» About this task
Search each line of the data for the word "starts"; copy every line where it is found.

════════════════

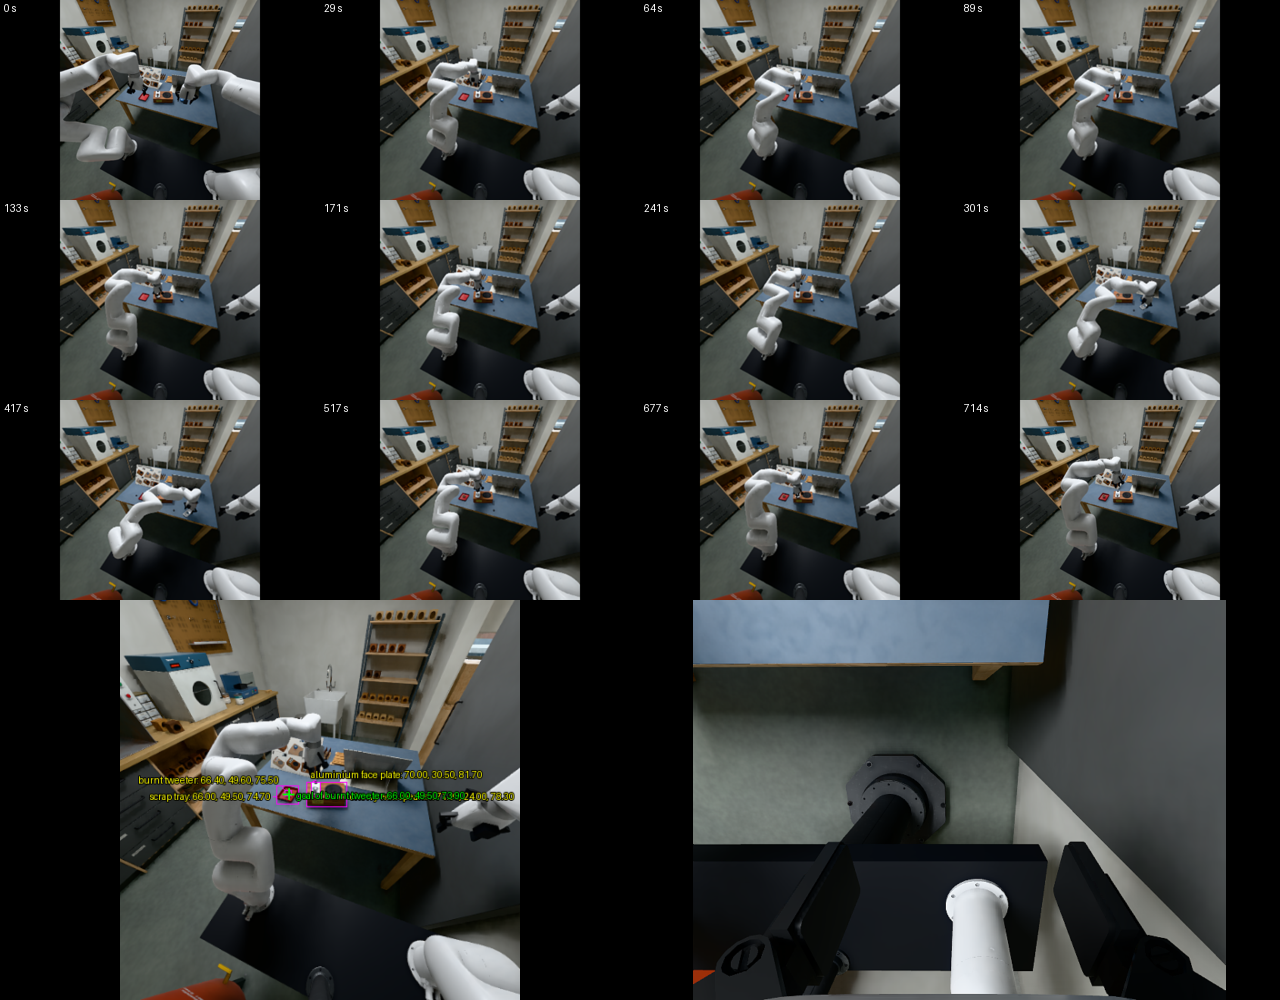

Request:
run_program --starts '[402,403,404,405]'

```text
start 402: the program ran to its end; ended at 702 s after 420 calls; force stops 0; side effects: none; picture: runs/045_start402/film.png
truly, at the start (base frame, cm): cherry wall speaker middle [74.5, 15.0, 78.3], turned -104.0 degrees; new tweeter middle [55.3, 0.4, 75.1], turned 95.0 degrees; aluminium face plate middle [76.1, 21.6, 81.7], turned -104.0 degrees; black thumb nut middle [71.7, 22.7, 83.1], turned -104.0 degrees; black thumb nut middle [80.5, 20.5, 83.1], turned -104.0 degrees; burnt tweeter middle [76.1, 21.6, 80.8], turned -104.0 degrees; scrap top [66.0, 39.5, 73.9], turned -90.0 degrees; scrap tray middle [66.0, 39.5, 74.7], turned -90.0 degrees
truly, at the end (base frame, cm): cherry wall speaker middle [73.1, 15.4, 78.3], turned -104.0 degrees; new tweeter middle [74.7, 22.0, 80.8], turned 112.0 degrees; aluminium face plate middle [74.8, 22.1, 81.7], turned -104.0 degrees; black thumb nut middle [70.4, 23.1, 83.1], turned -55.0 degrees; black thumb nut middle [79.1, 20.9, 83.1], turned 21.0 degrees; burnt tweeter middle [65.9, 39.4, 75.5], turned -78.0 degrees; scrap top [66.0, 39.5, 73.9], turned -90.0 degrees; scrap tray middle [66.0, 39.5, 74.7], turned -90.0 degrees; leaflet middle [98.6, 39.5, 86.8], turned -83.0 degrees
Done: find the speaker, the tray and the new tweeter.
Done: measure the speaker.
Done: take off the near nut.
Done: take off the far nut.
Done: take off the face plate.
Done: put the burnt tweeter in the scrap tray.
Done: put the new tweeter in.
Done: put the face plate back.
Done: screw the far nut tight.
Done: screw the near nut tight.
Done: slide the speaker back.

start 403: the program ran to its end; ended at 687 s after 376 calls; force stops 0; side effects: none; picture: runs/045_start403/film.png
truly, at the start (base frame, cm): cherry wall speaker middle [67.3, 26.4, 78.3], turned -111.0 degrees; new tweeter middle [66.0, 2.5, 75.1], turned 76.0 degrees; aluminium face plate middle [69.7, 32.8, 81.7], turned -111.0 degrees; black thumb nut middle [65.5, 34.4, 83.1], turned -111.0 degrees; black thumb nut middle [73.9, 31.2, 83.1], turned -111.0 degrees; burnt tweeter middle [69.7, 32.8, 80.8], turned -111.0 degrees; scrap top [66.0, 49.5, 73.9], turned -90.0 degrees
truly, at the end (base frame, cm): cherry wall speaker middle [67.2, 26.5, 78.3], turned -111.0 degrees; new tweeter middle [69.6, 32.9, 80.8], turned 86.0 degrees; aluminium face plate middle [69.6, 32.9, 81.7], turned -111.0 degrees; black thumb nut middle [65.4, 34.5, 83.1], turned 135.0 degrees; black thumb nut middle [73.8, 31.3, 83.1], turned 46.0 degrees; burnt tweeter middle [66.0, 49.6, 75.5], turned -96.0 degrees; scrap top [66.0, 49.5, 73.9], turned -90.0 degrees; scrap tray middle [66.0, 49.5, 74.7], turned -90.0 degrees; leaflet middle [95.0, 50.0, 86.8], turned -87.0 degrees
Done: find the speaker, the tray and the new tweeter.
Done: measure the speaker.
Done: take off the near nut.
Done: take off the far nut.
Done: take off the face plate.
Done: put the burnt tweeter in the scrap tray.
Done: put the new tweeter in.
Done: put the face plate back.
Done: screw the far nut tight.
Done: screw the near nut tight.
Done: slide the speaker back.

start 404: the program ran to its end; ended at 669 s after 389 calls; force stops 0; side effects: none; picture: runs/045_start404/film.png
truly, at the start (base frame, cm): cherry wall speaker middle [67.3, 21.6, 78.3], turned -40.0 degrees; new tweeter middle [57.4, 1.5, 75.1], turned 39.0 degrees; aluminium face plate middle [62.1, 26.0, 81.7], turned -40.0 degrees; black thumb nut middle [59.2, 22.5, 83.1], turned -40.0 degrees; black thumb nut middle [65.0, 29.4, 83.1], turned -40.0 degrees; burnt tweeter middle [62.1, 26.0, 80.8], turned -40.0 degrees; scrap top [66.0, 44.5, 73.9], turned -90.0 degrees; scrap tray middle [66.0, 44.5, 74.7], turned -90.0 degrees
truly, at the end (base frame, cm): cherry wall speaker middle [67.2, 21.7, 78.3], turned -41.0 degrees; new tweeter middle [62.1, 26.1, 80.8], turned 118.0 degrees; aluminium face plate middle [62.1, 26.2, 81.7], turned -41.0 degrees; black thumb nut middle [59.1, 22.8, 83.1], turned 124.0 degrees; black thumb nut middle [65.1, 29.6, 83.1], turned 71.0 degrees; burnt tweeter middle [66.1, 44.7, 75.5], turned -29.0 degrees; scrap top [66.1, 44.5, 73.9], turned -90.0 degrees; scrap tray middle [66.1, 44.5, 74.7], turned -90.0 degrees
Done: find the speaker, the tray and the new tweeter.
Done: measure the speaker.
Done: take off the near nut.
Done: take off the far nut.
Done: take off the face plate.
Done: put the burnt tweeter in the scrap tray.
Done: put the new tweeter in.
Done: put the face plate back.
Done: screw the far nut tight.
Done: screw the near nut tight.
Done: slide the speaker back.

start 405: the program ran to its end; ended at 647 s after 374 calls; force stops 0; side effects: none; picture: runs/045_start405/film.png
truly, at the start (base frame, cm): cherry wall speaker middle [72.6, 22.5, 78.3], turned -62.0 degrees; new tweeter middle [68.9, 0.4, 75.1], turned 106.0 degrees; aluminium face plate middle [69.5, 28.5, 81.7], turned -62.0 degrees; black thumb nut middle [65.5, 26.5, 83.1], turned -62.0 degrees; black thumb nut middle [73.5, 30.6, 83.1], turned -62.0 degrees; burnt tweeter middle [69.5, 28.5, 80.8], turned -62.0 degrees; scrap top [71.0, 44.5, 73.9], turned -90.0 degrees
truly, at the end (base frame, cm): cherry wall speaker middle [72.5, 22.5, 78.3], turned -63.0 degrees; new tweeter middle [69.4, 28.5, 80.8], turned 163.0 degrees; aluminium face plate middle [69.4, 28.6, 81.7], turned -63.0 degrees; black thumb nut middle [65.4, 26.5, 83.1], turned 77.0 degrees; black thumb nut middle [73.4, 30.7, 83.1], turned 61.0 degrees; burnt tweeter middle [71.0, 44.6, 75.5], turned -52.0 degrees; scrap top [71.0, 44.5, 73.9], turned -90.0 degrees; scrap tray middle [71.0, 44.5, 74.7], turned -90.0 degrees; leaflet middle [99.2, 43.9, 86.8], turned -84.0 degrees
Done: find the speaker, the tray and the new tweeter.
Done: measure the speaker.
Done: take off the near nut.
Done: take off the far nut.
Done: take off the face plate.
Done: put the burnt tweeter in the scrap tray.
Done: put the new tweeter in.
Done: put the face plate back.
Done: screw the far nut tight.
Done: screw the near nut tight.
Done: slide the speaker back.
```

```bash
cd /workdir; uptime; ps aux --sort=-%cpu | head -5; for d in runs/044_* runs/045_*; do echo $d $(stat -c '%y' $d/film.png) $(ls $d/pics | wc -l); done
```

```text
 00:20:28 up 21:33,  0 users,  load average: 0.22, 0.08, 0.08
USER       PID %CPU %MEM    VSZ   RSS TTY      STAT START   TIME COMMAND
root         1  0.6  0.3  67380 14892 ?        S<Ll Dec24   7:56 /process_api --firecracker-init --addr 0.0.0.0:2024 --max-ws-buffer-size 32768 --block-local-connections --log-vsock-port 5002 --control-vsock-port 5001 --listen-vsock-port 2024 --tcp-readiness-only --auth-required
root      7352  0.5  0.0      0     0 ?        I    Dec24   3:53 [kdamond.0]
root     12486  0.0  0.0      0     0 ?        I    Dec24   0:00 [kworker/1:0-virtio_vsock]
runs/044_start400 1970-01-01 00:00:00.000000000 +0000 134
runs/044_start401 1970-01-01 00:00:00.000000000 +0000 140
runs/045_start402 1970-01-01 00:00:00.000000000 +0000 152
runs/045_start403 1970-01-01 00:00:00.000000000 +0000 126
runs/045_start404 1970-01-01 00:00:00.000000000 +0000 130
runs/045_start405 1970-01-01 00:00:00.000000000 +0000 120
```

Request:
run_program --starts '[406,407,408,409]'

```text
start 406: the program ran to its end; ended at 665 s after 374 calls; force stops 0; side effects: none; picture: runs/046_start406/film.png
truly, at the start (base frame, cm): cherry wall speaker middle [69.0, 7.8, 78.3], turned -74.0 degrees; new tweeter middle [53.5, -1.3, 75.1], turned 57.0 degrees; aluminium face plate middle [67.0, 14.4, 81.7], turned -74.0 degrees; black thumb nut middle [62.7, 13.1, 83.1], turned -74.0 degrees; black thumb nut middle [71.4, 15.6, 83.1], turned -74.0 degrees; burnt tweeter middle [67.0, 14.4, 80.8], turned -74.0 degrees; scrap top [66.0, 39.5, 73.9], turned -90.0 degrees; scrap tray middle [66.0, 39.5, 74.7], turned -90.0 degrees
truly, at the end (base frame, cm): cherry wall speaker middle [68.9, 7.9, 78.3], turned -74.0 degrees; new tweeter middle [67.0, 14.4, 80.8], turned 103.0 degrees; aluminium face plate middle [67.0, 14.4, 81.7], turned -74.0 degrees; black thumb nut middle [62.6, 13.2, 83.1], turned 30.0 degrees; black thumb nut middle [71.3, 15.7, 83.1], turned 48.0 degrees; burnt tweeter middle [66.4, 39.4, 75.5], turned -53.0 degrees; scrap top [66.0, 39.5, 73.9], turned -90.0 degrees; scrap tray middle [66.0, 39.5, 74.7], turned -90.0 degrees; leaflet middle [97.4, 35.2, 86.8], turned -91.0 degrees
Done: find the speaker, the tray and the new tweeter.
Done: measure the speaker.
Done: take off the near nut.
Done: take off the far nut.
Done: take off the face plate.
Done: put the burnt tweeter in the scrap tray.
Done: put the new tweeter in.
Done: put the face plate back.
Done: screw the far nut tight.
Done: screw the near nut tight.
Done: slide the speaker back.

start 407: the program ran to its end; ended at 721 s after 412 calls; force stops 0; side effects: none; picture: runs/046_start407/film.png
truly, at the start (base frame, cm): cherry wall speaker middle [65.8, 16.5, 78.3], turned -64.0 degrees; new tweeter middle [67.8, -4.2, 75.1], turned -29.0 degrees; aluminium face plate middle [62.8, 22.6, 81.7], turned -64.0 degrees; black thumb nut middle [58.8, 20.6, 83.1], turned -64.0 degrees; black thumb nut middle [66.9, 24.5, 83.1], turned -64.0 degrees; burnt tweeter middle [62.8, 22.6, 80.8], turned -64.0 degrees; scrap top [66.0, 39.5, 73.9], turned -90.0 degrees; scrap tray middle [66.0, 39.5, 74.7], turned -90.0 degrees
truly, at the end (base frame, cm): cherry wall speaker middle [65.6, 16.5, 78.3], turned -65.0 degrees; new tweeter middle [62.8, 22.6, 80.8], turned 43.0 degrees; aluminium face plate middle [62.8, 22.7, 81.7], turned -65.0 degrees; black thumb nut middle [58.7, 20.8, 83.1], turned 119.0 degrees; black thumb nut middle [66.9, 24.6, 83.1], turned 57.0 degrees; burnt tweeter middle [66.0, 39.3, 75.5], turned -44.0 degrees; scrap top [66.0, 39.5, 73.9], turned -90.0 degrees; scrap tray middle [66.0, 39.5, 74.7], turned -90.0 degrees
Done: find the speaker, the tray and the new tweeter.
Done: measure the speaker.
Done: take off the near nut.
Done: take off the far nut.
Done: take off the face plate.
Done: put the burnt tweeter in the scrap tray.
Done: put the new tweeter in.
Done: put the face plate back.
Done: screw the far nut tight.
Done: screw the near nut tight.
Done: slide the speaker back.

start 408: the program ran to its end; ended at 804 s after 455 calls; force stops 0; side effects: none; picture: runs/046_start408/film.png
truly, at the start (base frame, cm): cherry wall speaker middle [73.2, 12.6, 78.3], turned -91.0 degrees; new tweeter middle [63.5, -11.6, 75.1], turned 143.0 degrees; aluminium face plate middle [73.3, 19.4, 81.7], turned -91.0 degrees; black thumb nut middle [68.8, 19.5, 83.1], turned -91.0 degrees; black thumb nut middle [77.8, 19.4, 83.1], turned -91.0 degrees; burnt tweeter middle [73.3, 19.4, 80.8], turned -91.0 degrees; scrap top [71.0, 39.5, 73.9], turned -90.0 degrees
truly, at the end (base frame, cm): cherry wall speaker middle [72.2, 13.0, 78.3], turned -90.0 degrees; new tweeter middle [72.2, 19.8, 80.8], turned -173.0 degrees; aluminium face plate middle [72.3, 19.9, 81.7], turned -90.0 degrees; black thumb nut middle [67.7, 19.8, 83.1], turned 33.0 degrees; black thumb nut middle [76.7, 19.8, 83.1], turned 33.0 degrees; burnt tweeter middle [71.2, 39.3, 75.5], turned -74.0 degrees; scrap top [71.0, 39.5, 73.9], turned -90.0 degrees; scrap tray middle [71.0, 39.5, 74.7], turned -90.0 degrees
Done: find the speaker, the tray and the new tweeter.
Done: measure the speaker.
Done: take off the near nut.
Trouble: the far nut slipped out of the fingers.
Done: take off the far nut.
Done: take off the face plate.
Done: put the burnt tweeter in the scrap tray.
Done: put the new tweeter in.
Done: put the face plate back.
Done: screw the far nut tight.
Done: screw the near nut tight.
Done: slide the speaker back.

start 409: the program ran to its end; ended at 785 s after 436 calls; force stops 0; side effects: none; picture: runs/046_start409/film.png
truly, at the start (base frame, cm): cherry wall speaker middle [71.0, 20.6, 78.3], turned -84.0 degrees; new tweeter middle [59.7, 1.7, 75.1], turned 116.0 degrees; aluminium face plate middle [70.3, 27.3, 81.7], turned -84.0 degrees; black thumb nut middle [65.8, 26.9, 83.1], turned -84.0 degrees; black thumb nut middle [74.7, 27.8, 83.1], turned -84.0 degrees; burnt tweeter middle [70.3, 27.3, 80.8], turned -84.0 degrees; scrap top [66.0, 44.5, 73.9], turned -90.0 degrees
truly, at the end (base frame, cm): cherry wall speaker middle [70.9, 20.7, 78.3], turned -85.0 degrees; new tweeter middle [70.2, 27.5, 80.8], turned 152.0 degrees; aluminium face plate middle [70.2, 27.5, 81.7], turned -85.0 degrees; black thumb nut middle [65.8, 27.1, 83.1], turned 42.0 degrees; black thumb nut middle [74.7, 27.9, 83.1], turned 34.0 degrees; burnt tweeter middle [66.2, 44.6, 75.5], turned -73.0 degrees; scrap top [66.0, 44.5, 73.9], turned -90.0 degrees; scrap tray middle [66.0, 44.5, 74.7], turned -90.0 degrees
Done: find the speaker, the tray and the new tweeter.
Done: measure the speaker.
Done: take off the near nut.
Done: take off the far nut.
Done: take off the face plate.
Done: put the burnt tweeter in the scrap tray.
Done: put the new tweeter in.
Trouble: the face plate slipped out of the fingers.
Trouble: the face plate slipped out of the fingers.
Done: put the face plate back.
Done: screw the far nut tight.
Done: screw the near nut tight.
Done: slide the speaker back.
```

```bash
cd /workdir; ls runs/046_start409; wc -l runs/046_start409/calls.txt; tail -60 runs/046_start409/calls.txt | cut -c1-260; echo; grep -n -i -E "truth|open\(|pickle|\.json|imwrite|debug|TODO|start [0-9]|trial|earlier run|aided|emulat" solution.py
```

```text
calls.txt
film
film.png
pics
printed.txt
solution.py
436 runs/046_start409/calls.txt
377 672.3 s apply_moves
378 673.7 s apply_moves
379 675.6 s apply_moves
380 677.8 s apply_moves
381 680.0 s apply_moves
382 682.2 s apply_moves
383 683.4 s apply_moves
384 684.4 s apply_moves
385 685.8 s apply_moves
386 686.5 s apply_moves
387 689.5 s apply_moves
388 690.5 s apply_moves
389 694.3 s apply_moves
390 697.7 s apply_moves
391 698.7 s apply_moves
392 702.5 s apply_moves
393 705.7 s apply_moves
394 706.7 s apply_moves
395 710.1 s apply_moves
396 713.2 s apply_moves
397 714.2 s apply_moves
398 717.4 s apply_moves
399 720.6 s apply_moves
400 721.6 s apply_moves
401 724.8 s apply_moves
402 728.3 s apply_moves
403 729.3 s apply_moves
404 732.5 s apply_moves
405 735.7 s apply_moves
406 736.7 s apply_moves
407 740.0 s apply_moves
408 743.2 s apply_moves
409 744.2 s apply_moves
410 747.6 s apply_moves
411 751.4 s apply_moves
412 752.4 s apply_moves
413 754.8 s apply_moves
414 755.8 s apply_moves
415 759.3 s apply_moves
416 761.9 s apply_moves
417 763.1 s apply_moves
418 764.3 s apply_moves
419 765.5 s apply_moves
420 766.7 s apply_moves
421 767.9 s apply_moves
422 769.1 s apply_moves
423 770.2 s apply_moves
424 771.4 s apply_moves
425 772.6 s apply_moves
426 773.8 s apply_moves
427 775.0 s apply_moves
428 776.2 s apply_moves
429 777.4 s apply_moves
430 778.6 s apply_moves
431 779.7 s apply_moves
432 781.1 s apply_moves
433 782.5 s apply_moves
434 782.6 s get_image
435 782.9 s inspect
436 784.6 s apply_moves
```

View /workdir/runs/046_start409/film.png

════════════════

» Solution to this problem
run_program --starts '[402,403,404,405]'
run_program --starts '[406,407,408,409]'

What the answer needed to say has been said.